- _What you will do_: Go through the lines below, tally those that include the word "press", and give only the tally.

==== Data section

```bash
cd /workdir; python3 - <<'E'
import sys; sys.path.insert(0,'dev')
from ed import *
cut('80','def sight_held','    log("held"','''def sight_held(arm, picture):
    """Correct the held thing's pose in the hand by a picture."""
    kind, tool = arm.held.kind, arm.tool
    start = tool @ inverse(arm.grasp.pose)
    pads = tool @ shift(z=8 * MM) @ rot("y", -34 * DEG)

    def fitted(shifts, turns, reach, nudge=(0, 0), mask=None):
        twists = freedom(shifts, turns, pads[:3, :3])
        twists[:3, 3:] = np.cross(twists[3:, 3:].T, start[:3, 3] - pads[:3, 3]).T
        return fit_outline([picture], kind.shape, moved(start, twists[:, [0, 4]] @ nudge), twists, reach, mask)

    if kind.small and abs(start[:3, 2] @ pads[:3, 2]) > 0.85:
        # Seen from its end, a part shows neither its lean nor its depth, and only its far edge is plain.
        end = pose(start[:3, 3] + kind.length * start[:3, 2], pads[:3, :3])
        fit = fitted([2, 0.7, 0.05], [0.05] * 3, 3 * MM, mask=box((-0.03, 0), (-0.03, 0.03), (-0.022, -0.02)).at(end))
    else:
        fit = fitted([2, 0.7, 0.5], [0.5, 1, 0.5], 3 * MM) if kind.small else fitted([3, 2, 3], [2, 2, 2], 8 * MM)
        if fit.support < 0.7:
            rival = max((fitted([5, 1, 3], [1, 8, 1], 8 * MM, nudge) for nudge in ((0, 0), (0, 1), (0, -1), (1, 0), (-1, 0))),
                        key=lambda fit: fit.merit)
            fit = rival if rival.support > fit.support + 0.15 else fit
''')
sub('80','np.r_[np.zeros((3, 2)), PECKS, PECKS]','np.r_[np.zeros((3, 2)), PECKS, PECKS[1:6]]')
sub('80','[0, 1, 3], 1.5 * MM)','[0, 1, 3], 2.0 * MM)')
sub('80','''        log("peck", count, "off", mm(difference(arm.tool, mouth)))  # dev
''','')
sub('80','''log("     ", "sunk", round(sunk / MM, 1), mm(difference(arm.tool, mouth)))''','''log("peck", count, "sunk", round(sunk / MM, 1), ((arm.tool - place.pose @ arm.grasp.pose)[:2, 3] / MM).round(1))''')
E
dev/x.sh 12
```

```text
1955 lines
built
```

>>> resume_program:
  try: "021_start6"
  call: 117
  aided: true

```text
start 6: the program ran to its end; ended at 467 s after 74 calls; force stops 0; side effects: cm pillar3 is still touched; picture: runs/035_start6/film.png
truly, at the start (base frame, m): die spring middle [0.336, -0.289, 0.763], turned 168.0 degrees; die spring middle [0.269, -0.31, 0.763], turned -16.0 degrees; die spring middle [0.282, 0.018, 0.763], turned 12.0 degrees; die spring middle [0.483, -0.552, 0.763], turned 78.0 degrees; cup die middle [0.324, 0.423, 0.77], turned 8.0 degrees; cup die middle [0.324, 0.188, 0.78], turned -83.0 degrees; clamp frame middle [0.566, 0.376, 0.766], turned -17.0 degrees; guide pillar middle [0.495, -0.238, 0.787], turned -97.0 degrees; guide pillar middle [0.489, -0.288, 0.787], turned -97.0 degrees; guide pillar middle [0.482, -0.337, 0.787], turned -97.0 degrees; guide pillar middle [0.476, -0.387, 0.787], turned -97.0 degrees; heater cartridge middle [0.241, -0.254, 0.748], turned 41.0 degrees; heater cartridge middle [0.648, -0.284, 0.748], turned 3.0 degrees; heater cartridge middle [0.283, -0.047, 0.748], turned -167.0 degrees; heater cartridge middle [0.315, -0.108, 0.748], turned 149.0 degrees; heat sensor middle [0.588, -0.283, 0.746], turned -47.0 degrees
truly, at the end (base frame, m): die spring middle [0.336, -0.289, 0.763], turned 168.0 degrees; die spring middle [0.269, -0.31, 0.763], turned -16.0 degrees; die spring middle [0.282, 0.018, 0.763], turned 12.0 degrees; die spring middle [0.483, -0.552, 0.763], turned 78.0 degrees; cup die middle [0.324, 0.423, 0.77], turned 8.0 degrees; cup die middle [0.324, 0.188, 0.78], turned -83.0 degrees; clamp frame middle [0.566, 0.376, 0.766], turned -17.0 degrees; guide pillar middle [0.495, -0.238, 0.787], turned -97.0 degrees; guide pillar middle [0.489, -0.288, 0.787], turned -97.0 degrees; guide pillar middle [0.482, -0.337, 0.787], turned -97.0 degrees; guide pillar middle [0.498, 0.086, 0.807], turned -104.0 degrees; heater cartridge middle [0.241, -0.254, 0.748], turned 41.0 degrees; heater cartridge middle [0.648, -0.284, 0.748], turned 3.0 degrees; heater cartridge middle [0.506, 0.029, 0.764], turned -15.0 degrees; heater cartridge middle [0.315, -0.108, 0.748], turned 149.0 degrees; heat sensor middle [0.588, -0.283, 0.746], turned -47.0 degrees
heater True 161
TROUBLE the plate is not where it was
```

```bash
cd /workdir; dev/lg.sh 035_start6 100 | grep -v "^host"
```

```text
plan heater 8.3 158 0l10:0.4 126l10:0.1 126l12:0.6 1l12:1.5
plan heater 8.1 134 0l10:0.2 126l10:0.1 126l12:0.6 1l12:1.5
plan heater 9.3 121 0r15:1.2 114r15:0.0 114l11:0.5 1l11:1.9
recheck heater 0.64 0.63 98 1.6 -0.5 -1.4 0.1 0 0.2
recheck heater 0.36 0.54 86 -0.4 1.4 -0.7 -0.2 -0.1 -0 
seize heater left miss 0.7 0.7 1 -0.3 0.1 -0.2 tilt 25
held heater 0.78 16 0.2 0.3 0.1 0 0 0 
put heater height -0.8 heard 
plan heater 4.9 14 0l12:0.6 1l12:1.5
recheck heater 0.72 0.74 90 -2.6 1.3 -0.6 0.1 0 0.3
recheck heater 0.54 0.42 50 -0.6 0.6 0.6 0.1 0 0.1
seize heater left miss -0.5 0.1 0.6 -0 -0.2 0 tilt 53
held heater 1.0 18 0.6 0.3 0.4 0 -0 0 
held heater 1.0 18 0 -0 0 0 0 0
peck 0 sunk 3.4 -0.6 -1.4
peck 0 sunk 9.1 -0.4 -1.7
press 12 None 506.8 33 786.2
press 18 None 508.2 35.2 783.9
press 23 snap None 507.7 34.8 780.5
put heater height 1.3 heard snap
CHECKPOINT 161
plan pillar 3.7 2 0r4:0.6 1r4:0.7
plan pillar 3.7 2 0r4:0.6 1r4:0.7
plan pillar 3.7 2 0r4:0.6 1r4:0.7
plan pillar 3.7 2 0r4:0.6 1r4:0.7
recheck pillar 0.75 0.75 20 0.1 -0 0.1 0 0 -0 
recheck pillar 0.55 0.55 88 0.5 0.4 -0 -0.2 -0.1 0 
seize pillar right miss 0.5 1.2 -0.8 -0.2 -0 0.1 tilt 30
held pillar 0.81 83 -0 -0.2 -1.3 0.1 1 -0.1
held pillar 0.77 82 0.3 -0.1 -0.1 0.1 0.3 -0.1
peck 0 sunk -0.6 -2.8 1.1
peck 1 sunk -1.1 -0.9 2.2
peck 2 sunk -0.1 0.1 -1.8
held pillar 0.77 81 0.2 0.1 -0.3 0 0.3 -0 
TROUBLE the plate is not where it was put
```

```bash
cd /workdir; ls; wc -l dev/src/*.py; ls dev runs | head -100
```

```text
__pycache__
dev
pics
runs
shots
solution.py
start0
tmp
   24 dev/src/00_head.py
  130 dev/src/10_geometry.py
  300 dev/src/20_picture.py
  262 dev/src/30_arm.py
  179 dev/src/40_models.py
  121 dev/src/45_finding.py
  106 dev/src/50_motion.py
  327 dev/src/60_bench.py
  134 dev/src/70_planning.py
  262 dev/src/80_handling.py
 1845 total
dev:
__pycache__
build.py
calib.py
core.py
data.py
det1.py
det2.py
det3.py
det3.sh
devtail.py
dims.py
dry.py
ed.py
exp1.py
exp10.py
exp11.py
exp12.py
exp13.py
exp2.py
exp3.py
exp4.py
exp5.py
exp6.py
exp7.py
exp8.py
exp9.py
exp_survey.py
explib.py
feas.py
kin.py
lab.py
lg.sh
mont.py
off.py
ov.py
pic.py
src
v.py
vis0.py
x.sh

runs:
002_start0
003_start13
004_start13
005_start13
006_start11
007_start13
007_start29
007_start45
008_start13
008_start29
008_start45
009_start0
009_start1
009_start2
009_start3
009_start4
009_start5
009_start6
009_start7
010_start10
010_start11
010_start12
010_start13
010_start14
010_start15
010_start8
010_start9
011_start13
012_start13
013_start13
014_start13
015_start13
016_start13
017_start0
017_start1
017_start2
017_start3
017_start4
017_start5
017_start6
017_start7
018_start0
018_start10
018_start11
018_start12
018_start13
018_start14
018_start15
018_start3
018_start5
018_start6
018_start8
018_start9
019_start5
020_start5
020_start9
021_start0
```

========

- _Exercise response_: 3